4. Jewish historian Josephus described the scene this way: If the Jerusalem temple had not been built by the Jews, it would have been one of the seven wonders of the world. It was larger than even the Temple of Diana in Ephesus and more beautifully adorned than any comparable building. It took eighty-three years for Herod to build it (20 bc to ad63), and it was completed only seven years before it was destroyed by the Romans. He doubled its size and turned it into a truly magnificent structure. Many of the pure white marble stones were massive, sixty-seven by twelve feet in size, and when the sun hit the facade and the gold plates on it in the morning, it was blinding in its brilliance (Josephus, Jewish War 5.222–23).[iii]
5. Jesus starts this section by proclaiming that He is greater than their greatest king and in these verses, He says that way that God is worshipped is about to undergo a major change.

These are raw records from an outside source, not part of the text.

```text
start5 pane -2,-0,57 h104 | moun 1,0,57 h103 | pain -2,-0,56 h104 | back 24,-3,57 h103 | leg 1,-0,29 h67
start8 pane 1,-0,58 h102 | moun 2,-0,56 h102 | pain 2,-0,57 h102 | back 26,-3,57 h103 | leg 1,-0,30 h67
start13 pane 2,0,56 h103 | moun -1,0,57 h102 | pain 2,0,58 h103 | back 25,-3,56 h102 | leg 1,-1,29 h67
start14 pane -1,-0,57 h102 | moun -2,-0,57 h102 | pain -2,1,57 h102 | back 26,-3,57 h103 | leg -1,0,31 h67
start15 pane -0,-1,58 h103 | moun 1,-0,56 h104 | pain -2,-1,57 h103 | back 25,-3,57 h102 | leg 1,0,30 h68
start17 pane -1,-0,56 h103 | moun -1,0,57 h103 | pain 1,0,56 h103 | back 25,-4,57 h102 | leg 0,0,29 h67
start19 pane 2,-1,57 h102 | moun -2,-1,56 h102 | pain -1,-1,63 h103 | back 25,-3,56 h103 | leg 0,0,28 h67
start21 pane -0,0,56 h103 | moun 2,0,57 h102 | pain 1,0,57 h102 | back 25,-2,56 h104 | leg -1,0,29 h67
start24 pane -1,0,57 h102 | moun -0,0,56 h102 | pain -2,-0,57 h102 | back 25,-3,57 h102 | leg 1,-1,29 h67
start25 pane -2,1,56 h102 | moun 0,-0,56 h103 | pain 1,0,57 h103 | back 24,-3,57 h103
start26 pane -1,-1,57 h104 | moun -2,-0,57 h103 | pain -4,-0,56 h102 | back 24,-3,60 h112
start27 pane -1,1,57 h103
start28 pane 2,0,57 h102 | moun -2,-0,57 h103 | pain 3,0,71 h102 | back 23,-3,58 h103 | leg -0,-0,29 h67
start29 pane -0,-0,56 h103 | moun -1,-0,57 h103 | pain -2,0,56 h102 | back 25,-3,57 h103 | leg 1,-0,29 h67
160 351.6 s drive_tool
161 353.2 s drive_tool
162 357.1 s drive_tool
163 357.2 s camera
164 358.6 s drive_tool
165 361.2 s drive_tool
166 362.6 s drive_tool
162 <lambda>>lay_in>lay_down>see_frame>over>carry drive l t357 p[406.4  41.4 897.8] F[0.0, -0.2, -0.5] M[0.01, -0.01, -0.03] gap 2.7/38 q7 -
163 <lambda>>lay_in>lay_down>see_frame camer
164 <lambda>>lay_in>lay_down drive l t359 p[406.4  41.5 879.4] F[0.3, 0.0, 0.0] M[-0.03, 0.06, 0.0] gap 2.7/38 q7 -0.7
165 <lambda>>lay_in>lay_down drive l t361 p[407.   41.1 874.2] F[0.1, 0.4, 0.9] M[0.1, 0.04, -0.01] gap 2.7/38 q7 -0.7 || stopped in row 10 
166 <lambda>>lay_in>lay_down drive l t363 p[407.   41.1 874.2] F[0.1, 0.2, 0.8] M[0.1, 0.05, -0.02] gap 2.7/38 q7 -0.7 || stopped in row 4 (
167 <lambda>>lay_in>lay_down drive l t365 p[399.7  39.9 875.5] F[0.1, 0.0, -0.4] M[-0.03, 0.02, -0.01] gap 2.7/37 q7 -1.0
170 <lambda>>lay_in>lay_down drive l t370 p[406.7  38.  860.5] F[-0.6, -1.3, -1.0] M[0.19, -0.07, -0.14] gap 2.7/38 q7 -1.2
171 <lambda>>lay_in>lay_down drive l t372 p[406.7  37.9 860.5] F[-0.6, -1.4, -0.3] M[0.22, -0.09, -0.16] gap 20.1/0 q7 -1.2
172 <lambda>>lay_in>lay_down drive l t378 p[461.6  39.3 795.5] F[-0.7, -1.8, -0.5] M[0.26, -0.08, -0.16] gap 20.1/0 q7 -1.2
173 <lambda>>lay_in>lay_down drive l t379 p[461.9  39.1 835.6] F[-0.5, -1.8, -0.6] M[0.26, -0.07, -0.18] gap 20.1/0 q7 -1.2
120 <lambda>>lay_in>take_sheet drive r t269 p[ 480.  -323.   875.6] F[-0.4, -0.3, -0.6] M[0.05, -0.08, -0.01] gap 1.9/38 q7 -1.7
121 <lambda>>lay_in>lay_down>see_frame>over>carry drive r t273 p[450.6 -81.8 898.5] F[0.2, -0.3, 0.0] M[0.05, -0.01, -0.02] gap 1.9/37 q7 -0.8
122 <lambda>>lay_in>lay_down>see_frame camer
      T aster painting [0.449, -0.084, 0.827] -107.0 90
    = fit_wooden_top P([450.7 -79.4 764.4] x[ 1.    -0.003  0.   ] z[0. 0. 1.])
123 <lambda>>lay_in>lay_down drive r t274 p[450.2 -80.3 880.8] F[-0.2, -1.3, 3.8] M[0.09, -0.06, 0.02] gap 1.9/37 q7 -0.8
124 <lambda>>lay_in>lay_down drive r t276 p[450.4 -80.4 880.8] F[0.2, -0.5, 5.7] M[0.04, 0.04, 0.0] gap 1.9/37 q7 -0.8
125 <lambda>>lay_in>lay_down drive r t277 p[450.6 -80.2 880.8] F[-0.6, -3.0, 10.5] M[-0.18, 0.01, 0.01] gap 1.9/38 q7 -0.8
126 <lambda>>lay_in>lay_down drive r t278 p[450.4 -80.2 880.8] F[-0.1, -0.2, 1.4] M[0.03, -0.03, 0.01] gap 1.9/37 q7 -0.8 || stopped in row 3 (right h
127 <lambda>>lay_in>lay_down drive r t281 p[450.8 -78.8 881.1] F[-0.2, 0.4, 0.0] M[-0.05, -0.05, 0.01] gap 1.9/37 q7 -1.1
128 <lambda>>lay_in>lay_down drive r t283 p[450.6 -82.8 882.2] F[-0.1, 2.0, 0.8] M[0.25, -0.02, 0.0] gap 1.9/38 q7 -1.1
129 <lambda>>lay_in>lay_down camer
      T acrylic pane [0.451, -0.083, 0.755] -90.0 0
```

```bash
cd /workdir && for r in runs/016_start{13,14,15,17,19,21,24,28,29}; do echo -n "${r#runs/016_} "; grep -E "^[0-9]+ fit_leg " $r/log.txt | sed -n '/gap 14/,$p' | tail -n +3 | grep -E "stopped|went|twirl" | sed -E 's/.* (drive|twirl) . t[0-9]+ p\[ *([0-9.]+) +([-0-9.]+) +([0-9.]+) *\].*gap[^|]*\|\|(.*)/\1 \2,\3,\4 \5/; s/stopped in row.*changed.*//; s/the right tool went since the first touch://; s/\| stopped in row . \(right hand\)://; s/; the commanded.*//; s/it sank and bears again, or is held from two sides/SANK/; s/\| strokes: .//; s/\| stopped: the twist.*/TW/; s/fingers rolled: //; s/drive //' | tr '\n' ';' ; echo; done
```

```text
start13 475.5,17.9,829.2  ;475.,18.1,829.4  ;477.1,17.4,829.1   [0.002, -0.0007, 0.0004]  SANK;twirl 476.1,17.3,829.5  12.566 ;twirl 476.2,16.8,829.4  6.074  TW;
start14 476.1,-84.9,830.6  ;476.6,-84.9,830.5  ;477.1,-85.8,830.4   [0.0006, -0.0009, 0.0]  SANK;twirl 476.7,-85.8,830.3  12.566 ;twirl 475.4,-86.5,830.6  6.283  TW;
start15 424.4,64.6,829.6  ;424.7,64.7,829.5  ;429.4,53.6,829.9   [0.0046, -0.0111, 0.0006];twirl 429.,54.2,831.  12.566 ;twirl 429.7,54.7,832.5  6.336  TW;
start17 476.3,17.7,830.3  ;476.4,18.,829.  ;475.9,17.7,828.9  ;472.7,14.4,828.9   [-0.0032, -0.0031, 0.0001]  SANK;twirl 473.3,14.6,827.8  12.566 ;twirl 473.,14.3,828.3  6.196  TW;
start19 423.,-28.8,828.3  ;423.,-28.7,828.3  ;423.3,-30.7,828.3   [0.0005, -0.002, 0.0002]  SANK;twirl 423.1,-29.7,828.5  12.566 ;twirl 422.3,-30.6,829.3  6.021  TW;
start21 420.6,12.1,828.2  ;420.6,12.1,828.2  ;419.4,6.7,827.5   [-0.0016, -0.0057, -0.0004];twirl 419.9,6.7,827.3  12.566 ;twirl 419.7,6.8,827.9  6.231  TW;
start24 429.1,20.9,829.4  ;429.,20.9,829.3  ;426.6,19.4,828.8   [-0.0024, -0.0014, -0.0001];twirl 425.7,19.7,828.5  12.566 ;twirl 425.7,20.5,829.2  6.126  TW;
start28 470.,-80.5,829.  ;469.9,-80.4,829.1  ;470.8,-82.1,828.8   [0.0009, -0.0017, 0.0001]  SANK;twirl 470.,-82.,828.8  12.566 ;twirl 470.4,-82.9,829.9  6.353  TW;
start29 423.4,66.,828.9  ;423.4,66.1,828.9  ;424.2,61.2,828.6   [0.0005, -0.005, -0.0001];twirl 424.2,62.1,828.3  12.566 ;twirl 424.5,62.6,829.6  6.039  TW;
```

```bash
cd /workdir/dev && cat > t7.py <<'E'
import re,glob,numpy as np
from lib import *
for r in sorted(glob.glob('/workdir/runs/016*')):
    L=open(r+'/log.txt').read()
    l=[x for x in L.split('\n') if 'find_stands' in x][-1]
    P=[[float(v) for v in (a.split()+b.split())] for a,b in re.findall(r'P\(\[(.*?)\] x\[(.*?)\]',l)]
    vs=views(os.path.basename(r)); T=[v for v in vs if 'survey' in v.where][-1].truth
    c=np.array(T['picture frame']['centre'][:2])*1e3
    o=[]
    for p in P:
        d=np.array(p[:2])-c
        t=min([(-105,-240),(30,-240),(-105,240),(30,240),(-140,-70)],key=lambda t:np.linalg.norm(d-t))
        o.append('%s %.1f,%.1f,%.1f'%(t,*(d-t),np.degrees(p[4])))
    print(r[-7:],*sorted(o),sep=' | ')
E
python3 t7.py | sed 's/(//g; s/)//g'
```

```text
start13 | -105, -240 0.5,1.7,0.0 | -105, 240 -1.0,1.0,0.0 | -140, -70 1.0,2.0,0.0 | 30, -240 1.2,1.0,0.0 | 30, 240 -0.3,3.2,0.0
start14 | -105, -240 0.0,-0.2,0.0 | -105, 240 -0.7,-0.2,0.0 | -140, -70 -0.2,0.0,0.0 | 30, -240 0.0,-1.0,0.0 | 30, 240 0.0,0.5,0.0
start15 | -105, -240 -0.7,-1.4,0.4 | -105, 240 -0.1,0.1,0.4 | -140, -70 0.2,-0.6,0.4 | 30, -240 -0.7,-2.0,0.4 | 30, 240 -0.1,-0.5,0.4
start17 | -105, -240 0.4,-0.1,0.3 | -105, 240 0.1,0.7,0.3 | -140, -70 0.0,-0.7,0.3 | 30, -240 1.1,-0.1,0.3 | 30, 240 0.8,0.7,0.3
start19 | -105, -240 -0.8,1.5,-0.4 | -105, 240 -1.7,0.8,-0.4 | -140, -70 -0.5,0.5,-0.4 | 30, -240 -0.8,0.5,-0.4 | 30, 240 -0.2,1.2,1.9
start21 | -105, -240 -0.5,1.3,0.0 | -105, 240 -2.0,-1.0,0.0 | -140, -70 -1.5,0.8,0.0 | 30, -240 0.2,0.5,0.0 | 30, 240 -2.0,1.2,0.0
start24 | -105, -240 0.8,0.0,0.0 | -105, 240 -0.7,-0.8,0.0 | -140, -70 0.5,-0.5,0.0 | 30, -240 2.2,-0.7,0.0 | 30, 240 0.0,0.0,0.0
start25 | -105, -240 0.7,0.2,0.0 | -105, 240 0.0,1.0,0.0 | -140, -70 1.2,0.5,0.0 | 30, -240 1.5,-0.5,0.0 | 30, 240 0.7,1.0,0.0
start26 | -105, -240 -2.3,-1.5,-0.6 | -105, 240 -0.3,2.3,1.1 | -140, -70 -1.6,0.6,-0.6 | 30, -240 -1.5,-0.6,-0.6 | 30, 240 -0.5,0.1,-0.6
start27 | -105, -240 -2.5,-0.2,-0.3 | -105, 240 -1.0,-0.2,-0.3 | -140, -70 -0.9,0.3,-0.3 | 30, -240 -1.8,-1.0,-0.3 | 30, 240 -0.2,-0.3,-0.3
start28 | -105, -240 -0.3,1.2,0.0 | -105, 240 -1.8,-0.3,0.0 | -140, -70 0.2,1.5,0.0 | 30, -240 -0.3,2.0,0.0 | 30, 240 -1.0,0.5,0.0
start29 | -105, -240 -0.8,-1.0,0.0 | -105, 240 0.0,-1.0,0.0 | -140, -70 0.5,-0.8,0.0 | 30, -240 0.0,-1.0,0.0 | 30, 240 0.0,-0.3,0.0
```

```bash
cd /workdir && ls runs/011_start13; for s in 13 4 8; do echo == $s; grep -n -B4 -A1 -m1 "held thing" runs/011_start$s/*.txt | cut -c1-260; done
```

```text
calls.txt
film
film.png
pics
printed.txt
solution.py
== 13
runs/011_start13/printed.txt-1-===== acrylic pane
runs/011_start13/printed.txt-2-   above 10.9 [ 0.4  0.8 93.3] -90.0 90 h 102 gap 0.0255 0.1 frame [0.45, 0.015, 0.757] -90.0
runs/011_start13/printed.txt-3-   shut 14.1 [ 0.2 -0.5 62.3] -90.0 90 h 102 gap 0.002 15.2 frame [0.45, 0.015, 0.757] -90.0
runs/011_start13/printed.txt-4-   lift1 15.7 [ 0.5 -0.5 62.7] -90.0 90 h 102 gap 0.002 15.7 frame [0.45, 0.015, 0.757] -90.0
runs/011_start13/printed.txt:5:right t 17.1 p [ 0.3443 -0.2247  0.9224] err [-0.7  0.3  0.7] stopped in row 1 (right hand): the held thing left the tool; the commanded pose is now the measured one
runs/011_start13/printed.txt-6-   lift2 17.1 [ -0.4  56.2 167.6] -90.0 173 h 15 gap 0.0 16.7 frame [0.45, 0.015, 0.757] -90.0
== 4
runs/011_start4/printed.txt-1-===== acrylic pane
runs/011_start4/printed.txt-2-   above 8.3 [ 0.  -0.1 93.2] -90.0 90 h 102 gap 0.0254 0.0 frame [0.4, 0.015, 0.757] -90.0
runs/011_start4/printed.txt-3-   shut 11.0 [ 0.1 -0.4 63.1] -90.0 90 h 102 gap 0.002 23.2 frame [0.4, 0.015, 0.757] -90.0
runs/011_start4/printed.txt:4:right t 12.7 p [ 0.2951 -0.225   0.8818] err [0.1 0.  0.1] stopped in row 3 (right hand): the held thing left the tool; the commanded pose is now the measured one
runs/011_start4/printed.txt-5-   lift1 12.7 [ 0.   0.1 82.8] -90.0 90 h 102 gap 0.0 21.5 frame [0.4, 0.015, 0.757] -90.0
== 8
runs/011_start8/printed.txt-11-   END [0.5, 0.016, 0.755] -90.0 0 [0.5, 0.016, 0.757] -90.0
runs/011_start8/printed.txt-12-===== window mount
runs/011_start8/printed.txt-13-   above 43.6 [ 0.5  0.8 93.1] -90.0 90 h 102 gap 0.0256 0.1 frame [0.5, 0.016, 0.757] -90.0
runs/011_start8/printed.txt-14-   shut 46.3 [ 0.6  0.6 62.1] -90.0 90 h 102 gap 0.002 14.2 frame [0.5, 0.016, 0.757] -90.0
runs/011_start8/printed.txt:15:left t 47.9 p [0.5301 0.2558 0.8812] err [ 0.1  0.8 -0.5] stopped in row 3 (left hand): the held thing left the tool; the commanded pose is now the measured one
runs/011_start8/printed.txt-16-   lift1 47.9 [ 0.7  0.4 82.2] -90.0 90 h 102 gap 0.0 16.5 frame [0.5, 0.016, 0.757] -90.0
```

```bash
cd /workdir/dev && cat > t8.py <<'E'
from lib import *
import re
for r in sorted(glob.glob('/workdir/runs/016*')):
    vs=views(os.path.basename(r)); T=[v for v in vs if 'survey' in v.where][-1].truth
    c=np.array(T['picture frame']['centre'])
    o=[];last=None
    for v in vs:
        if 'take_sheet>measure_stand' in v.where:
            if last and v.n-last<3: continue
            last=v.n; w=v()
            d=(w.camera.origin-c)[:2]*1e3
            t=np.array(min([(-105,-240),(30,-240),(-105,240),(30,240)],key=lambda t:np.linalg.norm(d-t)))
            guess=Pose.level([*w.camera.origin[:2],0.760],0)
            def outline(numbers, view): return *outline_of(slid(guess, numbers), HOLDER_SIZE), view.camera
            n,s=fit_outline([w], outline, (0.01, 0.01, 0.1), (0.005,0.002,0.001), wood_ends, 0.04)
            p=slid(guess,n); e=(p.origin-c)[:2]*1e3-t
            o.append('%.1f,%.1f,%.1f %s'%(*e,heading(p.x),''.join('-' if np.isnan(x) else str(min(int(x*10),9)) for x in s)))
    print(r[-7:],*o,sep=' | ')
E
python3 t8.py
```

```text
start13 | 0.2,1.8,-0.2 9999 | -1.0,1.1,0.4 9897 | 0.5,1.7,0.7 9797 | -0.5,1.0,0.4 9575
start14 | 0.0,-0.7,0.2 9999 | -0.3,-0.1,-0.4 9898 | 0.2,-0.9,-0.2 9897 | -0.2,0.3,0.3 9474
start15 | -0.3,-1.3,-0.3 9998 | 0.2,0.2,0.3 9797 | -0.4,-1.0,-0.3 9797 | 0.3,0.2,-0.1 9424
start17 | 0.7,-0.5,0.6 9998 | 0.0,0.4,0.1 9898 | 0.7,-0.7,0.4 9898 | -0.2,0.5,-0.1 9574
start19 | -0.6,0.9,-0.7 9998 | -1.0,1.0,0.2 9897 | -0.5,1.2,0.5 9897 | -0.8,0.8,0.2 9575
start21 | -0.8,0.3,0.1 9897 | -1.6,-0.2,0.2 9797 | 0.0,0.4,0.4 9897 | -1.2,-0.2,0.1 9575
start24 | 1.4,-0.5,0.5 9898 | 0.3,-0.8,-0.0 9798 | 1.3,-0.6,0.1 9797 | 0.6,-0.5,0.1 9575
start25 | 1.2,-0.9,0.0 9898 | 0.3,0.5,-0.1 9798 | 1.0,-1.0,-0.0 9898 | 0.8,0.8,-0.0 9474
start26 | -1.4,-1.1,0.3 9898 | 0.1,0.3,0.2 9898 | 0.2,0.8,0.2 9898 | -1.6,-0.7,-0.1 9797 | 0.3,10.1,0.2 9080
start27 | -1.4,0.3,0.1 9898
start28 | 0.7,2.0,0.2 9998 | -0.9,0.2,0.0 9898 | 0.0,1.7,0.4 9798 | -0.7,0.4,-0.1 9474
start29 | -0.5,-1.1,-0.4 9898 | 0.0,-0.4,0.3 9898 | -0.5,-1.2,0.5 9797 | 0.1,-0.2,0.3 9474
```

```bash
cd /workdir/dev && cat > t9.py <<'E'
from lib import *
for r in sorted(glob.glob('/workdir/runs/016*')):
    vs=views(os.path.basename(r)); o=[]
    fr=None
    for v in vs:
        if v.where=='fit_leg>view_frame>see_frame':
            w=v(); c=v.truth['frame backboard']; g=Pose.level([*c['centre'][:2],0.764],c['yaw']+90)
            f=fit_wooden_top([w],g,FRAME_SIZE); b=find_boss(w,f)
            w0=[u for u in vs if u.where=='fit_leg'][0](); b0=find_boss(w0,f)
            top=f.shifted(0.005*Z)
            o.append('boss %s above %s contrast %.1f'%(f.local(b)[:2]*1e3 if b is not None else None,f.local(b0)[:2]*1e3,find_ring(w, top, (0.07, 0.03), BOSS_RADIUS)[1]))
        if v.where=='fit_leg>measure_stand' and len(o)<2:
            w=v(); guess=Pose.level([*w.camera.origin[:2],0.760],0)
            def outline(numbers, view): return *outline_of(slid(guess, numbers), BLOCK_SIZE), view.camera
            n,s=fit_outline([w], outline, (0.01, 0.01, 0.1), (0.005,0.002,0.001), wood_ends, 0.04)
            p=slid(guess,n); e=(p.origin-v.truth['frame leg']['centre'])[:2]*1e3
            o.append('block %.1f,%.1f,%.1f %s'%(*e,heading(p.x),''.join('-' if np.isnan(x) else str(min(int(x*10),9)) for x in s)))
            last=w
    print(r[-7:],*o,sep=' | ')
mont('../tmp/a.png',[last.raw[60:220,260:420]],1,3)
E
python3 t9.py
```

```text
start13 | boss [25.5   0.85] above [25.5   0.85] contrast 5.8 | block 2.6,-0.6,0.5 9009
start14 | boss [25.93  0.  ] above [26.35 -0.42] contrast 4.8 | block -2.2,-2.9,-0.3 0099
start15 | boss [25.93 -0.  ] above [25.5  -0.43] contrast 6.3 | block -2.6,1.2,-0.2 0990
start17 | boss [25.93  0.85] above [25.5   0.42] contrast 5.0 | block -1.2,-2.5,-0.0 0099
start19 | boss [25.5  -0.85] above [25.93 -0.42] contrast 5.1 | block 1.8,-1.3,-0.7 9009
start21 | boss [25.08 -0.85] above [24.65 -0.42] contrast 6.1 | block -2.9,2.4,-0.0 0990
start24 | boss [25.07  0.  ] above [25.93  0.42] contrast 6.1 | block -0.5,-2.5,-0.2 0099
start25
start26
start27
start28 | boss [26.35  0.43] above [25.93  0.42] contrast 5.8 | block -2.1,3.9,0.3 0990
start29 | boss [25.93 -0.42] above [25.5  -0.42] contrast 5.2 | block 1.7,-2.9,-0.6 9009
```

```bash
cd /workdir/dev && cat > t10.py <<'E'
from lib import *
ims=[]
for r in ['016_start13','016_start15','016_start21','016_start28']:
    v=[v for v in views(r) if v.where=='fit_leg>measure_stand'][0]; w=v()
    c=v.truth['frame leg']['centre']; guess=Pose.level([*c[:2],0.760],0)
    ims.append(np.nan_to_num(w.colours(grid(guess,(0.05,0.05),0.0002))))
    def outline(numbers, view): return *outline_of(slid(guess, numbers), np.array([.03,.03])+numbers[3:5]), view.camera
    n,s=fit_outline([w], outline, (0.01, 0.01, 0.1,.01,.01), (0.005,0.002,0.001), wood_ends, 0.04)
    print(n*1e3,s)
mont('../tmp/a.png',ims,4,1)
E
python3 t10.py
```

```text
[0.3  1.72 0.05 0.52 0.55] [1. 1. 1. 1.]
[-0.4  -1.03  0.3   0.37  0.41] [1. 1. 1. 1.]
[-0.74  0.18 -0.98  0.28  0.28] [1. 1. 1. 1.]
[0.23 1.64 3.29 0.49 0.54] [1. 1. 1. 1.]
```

It would be a misguided application to conclude that Because Jesus is David’s Lord and the Perfect Savior that I must give all my possessions and trust Him to provide for me.
However, there are times when God’s Spirit will prompt you to give extravagantly, prompted by faith and see His hand of provision.
One personal example of this comes to mind. Christmas time 2013 in Waukesha, WI Ann and I were attending a special holiday presentation at our church and they collected a special offering for homeless shelter. You can imagine being homeless in Wisconsin in winter! Although we were living paycheck to paycheck, God prompted me to give all that was in my pocket. We were preparing to grocery shop after church for our Christmas dinner. I conferred with Ann and she told me to obey the Spirit’s prompting. When we got home the mailman had delivered a check from my out-of-state Aunt (who had never sent me money before) for a little more than what we gave to the homeless shelter. The timing and the amount were too specific to be a coincidence.
R.T. France describes the setting where the woman gave her coins in this way: In the court of the women stood thirteen large chests to receive monetary contributions. Dr. Grant Osborne has described these 13 as having a large bell made out of metal (like the old Turnpike coin baskets) and the coins would clink as they made their way into the chest. Six of which were designated for “freewill offerings.”[iv]
As you leave this morning there are baskets available for your worship through giving, and our guest will be receiving a freewill offering for the Gideons.
I’m not going to presume to tell you how much or where to give, I believe the teaching of Jesus in today’s text simply tells us that God is pleased when we worship Him and give in faith. My challenge for each of us is to magnify our Love for God.
Song of Response #363..... “More Love to Thee
Benediction: Galatians 1:3–5 (ESV) — Grace to you and peace from God our Father and the Lord Jesus Christ, 4who gave himself for our sins to deliver us from the present evil age, according to the will of our God and Father, 5to whom be the glory forever and ever. Amen.
[i] R. T. France, Luke, ed. Mark L. Strauss and John H. Walton, Teach the Text Commentary Series (Grand Rapids, MI: Baker Books, 2013), 327. [ii] Ibid., 327. [iii] Grant R. Osborne, Luke: Verse by Verse, ed. Jeffrey Reimer, Elliot Ritzema, and Danielle Thevenaz, Awa Sarah, Osborne New Testament Commentaries (Bellingham, WA: Lexham Press, 2018), 479–480. [iv] France, 326.